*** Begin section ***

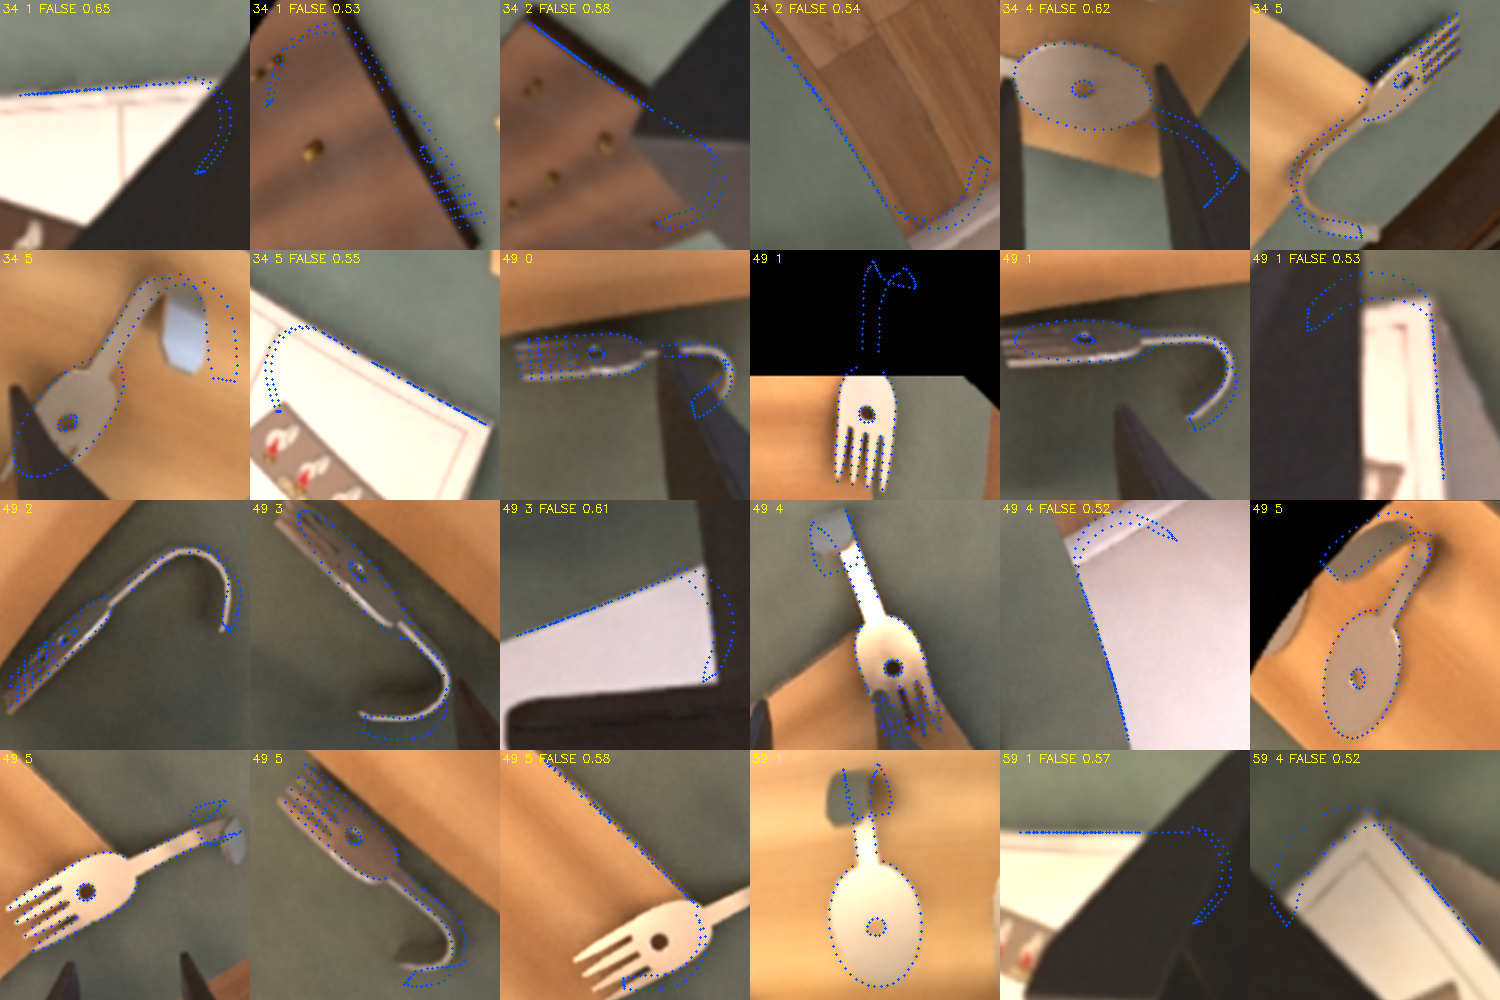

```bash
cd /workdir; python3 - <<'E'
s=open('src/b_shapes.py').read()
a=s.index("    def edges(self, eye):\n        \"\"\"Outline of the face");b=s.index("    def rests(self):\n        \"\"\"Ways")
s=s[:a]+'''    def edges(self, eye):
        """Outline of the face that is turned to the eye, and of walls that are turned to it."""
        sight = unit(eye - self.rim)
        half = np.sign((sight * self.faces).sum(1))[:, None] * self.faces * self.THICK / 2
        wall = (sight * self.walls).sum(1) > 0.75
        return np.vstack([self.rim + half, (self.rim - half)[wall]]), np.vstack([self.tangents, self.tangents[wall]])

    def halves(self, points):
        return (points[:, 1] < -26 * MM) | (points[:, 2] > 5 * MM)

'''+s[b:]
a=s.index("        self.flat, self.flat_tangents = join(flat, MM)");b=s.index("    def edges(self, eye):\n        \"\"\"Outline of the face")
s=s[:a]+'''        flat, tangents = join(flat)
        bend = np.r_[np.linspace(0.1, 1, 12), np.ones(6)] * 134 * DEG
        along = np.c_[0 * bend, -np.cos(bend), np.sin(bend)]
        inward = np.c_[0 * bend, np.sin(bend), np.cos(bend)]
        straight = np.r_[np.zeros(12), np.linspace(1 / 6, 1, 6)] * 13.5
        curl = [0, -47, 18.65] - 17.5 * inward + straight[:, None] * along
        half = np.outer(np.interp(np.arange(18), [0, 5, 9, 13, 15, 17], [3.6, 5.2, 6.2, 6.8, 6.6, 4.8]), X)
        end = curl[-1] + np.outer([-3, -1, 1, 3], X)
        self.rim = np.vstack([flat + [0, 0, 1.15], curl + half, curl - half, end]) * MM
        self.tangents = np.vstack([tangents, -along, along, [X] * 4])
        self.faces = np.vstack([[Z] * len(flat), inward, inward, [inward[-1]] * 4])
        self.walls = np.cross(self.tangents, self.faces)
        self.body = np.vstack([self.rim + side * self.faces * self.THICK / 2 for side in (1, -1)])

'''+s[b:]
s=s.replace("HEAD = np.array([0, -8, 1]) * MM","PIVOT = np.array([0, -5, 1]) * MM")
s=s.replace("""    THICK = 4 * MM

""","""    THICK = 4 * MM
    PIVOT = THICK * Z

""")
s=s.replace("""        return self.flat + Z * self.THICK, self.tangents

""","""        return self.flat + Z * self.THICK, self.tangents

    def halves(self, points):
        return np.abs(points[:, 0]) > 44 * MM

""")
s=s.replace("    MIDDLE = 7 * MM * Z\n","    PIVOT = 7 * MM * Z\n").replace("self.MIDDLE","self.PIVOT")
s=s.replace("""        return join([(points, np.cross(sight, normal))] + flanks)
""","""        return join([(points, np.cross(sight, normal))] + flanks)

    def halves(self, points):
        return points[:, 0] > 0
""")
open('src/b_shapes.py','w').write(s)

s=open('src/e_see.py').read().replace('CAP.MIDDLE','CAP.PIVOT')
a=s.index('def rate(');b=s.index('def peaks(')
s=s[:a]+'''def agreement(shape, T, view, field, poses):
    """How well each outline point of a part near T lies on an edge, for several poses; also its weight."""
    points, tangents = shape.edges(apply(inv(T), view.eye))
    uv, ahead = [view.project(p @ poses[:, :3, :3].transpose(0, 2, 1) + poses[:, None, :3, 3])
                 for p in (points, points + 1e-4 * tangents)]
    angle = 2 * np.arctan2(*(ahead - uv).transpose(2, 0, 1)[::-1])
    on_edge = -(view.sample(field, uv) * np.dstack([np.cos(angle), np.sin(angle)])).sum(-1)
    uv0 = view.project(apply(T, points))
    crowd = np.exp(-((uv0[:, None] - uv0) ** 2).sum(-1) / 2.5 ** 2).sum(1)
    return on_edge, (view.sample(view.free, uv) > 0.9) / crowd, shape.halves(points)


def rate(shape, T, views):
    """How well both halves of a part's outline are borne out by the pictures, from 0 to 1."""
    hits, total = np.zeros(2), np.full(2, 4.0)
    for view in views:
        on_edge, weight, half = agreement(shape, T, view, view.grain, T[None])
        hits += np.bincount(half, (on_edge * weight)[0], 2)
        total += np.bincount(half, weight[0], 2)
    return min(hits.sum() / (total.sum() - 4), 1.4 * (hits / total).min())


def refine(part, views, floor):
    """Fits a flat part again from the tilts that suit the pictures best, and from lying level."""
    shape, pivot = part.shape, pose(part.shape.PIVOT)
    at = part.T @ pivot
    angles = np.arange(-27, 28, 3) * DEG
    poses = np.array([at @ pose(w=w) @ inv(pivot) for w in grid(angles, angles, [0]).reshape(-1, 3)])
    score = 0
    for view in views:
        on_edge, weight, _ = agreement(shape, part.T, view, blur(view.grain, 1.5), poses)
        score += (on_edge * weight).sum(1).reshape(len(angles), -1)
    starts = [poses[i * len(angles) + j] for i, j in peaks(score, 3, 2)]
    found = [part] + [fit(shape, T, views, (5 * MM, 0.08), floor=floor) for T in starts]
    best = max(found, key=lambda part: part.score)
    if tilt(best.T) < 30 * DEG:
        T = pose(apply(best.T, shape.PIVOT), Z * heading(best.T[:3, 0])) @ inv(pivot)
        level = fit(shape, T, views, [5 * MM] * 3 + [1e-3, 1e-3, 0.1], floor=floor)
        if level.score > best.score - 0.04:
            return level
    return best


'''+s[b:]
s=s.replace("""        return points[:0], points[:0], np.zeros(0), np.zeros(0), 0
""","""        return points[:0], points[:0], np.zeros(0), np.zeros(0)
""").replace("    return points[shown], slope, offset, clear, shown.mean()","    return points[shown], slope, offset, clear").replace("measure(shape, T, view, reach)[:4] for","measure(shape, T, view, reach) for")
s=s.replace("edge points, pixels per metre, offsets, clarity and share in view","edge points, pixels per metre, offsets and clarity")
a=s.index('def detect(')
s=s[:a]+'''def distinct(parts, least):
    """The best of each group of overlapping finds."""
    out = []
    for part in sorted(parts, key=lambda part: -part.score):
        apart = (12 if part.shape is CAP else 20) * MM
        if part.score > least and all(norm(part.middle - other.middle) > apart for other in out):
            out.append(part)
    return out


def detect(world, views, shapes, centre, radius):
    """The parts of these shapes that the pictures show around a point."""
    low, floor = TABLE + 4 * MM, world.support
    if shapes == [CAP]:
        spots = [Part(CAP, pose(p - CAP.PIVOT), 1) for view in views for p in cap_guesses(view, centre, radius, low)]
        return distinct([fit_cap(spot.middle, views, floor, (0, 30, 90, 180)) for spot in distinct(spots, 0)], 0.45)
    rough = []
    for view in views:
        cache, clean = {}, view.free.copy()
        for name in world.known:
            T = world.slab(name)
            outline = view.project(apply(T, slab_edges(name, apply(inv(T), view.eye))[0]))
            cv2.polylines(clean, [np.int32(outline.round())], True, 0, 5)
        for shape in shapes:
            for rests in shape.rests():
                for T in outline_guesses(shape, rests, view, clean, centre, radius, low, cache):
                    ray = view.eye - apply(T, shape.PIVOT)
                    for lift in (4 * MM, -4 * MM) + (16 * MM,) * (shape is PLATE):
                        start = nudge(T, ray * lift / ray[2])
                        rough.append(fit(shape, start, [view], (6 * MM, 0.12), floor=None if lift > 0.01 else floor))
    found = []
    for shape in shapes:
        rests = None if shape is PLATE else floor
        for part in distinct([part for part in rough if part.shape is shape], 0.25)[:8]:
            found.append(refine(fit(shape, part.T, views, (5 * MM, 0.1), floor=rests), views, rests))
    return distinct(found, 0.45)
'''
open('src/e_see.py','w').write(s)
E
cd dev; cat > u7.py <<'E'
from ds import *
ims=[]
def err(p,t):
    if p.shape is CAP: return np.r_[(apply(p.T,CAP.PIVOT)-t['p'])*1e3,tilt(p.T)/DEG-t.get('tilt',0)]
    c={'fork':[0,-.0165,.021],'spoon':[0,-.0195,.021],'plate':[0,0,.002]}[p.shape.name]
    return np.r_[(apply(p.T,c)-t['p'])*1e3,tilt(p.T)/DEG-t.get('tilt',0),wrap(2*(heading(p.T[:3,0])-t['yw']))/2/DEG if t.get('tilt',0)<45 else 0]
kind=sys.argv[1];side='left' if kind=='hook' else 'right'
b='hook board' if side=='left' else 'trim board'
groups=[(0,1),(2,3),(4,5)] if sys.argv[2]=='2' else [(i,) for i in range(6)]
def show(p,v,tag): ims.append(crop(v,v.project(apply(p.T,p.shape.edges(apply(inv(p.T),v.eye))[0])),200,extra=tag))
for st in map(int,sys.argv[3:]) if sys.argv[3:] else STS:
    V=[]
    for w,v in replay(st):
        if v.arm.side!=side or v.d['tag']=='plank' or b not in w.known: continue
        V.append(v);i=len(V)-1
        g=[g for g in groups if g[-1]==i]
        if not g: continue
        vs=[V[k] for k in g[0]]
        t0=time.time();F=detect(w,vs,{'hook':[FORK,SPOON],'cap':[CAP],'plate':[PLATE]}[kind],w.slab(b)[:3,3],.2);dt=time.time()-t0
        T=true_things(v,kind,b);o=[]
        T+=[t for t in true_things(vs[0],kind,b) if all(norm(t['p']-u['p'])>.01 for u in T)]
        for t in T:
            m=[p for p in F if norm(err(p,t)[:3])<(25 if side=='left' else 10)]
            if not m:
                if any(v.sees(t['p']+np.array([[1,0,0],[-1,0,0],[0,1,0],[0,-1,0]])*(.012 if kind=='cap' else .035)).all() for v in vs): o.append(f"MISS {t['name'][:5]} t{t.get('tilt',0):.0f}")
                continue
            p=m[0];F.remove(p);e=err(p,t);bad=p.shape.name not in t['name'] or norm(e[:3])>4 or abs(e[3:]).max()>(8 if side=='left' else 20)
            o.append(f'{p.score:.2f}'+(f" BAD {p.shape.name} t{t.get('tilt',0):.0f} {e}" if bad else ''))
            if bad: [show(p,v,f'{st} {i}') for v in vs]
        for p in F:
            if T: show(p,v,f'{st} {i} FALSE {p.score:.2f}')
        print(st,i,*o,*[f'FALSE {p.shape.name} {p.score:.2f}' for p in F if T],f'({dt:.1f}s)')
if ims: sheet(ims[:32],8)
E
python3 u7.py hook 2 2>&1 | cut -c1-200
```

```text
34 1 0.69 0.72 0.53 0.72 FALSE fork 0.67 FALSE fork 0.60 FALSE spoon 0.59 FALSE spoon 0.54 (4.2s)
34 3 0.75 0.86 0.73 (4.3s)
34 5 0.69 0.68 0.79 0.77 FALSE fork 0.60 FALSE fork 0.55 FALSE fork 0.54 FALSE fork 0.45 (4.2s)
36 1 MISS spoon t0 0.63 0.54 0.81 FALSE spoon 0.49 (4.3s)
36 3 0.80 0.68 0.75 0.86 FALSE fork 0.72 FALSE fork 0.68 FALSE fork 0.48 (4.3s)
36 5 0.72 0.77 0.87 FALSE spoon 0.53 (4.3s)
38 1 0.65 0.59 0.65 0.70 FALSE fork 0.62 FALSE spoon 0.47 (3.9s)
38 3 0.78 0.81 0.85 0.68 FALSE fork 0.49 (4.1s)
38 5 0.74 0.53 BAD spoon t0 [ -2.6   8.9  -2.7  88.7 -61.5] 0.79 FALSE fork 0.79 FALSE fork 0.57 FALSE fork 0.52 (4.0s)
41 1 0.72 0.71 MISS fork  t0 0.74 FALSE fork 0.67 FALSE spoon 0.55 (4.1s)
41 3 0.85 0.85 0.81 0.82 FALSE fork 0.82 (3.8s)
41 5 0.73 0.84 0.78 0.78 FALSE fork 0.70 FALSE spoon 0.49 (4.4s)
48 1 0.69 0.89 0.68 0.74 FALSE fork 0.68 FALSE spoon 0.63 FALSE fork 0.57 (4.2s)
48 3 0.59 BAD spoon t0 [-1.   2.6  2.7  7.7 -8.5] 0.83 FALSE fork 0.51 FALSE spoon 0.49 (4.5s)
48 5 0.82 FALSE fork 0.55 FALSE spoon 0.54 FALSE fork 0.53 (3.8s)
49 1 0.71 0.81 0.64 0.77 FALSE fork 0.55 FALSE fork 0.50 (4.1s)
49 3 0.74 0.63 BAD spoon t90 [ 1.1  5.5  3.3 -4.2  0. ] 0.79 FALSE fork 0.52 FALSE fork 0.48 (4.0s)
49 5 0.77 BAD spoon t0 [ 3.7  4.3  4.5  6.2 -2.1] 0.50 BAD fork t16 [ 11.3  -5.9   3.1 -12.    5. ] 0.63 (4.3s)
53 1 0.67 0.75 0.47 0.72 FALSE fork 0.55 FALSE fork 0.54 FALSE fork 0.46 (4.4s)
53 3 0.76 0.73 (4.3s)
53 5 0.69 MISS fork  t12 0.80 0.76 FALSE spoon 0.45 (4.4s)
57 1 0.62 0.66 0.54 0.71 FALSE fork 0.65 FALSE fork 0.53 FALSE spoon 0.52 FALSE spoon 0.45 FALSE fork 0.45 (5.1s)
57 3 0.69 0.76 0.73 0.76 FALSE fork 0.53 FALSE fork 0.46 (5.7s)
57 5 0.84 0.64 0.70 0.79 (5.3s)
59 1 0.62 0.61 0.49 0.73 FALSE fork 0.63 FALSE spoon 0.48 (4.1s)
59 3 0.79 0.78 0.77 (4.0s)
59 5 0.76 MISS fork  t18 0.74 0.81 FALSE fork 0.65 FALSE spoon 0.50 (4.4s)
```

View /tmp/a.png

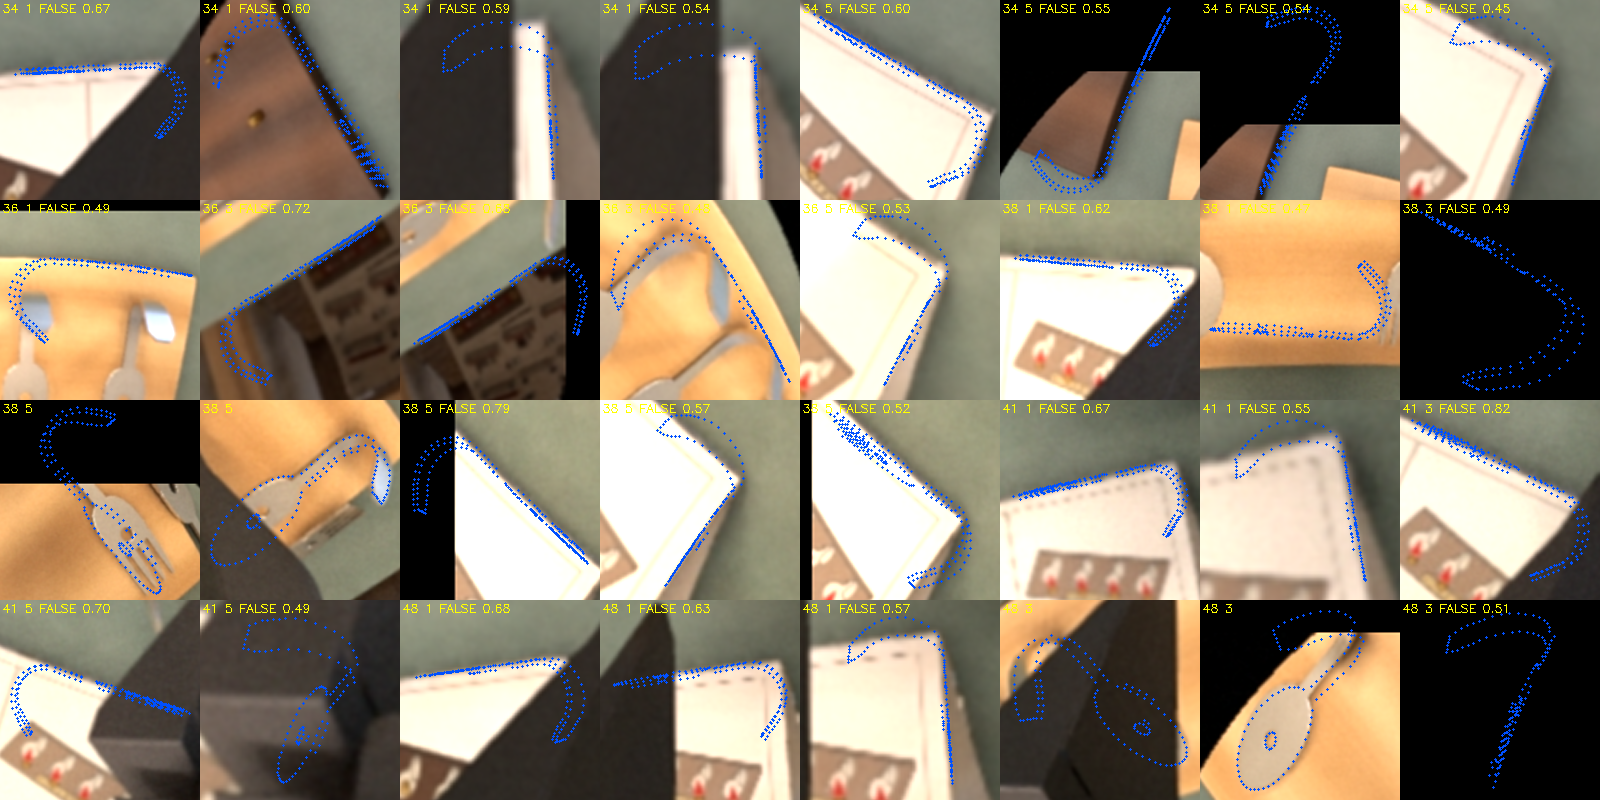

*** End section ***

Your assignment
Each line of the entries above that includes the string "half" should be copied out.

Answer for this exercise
        half = np.sign((sight * self.faces).sum(1))[:, None] * self.faces * self.THICK / 2
        return np.vstack([self.rim + half, (self.rim - half)[wall]]), np.vstack([self.tangents, self.tangents[wall]])
        half = np.outer(np.interp(np.arange(18), [0, 5, 9, 13, 15, 17], [3.6, 5.2, 6.2, 6.8, 6.6, 4.8]), X)
        self.rim = np.vstack([flat + [0, 0, 1.15], curl + half, curl - half, end]) * MM
        on_edge, weight, half = agreement(shape, T, view, view.grain, T[None])
        hits += np.bincount(half, (on_edge * weight)[0], 2)
        total += np.bincount(half, weight[0], 2)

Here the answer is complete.